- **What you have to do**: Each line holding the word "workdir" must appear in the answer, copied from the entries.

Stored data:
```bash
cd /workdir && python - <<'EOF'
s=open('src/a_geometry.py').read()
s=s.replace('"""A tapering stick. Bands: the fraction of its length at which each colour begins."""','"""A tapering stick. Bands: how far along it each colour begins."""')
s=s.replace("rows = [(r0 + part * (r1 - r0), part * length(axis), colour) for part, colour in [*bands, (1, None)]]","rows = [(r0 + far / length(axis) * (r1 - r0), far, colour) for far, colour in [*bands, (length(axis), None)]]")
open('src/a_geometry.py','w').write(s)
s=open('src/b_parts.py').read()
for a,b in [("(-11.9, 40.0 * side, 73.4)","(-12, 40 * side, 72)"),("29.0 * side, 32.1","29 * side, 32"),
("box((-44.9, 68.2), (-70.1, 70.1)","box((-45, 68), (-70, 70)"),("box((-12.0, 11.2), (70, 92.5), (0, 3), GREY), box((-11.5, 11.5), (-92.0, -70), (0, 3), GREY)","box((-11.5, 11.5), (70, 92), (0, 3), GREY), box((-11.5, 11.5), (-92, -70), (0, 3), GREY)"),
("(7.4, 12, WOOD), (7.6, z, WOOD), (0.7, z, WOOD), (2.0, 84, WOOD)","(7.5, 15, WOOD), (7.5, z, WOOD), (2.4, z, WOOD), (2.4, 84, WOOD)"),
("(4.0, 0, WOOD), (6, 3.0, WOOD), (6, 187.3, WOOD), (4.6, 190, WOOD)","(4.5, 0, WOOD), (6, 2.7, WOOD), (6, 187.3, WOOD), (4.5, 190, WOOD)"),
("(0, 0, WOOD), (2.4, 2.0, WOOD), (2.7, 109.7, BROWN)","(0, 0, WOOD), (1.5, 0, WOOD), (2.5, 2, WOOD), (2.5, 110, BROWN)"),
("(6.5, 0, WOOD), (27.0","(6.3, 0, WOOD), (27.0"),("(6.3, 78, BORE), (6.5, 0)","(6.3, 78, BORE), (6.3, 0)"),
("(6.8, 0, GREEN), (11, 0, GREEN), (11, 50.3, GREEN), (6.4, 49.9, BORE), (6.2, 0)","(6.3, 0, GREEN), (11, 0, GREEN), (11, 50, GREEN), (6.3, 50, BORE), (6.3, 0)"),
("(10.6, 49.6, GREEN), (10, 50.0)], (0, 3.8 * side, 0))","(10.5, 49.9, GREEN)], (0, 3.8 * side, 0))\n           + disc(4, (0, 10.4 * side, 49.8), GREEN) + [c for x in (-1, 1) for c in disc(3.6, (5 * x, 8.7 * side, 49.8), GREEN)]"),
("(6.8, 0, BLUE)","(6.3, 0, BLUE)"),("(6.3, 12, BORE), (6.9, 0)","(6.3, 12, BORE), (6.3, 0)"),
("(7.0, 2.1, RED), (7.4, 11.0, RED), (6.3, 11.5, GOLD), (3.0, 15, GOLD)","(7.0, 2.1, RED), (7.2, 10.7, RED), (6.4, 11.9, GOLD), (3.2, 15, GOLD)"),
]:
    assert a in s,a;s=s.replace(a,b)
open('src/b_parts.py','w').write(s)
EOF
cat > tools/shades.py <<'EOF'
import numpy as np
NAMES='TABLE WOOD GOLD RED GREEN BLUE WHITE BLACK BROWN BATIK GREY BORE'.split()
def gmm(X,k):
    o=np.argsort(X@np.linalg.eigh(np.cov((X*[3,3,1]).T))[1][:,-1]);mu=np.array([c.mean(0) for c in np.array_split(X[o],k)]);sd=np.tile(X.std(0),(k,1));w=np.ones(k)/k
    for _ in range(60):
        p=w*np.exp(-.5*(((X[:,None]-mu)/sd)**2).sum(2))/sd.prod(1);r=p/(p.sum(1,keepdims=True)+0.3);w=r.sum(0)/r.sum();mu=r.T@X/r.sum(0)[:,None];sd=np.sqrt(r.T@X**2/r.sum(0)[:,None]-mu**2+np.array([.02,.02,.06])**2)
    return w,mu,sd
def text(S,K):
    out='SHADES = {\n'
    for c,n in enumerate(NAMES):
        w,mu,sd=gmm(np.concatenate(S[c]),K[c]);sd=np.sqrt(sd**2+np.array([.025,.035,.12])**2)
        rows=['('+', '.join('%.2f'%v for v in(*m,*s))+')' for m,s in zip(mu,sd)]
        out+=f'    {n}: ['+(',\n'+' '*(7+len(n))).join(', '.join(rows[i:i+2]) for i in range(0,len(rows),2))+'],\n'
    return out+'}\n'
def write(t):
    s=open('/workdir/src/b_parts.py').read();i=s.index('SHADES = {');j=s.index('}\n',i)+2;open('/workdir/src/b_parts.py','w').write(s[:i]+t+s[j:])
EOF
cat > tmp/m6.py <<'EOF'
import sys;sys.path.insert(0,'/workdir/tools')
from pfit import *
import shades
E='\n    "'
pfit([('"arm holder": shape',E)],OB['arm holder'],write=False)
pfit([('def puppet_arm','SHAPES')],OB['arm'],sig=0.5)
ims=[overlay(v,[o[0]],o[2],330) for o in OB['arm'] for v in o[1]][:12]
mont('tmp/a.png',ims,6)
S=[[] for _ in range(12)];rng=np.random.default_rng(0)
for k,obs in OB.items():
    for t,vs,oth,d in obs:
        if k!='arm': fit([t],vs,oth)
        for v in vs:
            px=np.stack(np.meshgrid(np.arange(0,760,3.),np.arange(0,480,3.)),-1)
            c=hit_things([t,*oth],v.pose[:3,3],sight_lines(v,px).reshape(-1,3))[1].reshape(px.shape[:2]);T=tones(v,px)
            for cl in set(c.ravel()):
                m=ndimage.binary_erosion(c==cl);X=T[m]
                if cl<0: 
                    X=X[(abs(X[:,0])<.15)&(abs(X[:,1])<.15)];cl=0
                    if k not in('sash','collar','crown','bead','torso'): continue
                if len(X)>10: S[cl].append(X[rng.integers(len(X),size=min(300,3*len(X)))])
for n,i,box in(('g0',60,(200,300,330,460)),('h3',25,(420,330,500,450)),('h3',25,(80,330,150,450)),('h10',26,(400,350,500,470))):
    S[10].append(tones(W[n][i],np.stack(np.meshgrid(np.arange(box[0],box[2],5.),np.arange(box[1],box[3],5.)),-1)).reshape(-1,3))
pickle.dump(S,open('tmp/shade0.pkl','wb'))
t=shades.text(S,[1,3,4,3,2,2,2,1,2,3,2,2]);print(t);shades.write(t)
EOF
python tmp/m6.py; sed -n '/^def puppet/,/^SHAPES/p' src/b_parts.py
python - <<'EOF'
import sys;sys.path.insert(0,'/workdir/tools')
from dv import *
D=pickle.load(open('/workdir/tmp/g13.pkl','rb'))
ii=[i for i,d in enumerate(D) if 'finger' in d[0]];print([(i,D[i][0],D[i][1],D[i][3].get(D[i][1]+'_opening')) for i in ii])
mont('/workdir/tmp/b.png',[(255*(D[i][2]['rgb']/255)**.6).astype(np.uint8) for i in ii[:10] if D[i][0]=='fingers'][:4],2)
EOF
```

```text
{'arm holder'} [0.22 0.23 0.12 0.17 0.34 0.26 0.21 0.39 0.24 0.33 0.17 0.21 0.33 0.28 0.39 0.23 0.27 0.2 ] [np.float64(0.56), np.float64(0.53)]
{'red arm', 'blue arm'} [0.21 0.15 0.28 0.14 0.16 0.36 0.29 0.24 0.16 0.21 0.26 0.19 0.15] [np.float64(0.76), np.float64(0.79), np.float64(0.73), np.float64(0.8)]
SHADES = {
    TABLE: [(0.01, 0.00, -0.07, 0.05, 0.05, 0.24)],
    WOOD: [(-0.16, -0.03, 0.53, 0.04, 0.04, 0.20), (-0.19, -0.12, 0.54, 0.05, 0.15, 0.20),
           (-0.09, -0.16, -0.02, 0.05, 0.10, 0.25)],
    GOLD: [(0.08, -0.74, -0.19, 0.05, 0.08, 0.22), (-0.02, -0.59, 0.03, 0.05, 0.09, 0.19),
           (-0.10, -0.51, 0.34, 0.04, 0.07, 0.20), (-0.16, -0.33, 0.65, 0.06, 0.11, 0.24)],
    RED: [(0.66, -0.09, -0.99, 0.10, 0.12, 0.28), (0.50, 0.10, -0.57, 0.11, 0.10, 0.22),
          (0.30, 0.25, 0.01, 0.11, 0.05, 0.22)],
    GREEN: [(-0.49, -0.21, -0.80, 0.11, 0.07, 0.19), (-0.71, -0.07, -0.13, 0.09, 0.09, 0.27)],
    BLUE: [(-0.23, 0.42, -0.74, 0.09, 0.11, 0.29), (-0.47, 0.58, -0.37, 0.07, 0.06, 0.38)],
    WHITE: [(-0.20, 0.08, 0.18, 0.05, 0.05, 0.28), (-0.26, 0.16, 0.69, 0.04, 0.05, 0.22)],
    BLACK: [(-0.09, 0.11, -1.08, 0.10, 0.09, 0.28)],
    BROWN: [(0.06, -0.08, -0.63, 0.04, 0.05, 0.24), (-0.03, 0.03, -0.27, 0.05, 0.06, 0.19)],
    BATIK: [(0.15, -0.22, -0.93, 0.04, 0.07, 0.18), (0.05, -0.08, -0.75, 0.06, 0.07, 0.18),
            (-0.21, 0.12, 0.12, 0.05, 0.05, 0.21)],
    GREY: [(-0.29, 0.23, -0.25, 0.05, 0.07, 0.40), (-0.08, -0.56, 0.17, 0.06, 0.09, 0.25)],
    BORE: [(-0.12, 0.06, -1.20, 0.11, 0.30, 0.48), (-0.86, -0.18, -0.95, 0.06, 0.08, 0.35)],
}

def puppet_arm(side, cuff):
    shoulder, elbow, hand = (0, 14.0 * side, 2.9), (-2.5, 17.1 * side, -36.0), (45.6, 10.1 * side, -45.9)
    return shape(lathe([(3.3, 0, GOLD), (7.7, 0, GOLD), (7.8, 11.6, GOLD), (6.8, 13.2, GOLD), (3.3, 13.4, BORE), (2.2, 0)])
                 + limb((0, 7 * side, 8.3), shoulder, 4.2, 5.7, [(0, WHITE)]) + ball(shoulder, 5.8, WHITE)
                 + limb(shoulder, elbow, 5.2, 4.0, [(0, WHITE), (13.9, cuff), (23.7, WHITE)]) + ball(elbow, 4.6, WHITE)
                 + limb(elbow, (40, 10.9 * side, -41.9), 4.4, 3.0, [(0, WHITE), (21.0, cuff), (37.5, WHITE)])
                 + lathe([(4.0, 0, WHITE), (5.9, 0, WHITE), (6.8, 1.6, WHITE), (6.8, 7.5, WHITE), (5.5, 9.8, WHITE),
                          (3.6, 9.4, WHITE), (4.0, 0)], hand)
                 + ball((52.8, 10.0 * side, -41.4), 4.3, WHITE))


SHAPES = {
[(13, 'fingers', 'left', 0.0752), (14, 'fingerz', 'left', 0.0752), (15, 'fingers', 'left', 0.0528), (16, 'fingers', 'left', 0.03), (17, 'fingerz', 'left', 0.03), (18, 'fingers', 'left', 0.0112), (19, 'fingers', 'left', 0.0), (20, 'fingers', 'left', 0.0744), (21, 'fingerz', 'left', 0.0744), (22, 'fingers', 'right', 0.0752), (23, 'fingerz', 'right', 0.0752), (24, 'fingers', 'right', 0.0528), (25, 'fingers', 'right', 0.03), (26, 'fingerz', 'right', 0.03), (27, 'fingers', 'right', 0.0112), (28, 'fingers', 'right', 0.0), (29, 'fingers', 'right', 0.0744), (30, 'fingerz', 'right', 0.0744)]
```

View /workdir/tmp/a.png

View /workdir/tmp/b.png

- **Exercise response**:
cd /workdir && python - <<'EOF'
    s=open('/workdir/src/b_parts.py').read();i=s.index('SHADES = {');j=s.index('}\n',i)+2;open('/workdir/src/b_parts.py','w').write(s[:i]+t+s[j:])
import sys;sys.path.insert(0,'/workdir/tools')
import sys;sys.path.insert(0,'/workdir/tools')
D=pickle.load(open('/workdir/tmp/g13.pkl','rb'))
mont('/workdir/tmp/b.png',[(255*(D[i][2]['rgb']/255)**.6).astype(np.uint8) for i in ii[:10] if D[i][0]=='fingers'][:4],2)
View /workdir/tmp/a.png
View /workdir/tmp/b.png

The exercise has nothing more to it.